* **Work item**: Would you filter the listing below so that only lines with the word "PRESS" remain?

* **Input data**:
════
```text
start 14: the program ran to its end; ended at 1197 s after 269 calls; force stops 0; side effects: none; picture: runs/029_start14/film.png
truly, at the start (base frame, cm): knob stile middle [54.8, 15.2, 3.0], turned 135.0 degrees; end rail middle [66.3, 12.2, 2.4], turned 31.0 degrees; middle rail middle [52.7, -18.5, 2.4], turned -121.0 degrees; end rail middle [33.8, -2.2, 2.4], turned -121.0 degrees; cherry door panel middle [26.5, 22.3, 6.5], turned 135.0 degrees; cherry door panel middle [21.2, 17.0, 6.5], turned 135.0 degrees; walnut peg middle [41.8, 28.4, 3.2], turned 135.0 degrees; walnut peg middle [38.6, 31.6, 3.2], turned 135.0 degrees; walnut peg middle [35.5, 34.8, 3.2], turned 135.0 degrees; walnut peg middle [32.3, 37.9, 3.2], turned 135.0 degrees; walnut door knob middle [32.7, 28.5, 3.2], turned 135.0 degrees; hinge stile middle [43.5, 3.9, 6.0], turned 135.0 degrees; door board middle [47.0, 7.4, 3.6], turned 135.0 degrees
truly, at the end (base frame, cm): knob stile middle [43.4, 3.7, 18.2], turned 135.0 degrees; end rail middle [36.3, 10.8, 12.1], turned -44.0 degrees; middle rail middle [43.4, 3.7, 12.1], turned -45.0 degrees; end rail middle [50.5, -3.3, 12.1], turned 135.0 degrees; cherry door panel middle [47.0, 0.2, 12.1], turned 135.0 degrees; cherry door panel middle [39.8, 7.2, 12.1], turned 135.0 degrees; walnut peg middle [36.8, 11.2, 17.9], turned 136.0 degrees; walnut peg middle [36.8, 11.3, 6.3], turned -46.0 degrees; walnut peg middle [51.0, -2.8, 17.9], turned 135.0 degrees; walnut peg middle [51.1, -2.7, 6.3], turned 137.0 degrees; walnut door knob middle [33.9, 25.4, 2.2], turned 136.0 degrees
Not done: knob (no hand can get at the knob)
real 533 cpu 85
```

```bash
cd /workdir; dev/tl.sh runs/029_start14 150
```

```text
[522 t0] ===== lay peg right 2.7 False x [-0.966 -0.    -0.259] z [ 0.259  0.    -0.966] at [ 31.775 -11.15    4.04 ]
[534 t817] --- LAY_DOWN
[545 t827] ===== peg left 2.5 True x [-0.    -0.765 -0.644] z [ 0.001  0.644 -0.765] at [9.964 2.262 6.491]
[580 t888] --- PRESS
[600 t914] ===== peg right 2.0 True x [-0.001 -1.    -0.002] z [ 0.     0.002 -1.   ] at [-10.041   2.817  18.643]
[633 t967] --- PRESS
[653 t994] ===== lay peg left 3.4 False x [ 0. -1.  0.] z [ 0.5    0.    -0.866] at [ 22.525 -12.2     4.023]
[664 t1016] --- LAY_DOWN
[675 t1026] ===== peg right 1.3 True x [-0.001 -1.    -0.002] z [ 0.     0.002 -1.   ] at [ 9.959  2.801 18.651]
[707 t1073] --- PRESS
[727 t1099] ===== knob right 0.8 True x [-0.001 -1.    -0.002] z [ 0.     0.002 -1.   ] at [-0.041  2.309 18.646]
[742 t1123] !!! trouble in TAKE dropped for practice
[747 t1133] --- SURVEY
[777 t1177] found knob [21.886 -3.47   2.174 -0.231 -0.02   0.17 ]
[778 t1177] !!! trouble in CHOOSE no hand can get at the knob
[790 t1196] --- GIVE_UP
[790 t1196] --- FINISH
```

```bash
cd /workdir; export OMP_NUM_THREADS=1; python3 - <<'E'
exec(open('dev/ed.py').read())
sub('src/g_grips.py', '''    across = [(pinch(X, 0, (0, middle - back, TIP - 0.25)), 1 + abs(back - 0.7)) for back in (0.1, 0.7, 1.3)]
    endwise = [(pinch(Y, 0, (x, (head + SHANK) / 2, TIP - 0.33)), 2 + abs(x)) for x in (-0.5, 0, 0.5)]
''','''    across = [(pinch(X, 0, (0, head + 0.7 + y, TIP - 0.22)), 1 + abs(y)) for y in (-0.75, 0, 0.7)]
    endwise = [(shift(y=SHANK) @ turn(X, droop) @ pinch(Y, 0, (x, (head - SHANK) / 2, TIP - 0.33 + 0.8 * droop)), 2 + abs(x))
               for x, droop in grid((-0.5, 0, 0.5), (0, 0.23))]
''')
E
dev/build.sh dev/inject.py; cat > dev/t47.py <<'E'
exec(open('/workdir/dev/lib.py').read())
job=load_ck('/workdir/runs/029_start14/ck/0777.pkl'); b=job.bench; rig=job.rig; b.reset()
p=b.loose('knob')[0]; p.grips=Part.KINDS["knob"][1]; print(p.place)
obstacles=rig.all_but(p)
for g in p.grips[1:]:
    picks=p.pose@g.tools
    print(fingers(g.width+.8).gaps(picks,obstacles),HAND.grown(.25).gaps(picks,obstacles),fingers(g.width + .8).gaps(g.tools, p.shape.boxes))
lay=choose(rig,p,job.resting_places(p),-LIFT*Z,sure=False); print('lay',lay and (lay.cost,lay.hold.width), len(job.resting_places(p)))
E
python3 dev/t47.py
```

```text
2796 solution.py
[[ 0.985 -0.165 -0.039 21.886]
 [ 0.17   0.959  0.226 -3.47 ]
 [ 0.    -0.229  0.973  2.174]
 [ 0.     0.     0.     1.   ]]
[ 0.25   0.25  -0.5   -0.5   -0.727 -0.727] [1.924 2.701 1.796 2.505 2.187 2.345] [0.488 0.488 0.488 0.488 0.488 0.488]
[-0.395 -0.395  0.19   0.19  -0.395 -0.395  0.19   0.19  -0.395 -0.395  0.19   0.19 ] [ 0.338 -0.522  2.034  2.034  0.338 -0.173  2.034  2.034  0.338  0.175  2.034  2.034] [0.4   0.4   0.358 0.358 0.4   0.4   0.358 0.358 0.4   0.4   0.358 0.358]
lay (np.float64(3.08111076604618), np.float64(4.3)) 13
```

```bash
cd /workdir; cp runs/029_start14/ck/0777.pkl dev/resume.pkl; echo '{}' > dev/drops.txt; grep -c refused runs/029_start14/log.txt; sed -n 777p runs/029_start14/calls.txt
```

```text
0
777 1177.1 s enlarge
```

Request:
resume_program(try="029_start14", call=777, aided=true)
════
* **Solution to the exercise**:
[580 t888] --- PRESS
[633 t967] --- PRESS
[707 t1073] --- PRESS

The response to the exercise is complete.